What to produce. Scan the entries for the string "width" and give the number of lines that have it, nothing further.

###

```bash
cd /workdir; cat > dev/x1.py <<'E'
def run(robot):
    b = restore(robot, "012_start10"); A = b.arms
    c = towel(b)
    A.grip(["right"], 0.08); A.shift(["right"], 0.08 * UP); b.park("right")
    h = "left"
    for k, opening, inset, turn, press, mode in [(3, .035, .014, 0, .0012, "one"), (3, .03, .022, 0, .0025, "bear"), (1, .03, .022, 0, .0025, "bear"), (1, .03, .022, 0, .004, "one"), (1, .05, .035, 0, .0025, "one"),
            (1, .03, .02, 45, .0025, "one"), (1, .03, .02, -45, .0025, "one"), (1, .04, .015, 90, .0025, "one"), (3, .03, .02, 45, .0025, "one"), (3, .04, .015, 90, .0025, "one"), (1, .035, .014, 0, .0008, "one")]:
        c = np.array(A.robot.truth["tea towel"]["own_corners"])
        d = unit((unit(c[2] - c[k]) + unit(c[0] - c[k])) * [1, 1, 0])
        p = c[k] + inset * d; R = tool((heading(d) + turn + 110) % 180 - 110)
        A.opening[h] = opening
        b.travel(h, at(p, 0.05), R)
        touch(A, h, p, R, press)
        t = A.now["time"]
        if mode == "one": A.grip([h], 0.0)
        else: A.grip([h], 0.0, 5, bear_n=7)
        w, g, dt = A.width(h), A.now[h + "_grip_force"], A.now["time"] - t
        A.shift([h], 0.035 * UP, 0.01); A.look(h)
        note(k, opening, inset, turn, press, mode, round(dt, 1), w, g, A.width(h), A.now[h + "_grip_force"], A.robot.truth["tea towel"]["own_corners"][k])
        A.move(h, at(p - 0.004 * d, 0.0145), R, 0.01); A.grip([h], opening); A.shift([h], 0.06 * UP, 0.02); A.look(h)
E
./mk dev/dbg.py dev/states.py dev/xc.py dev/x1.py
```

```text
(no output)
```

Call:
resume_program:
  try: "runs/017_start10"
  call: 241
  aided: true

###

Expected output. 2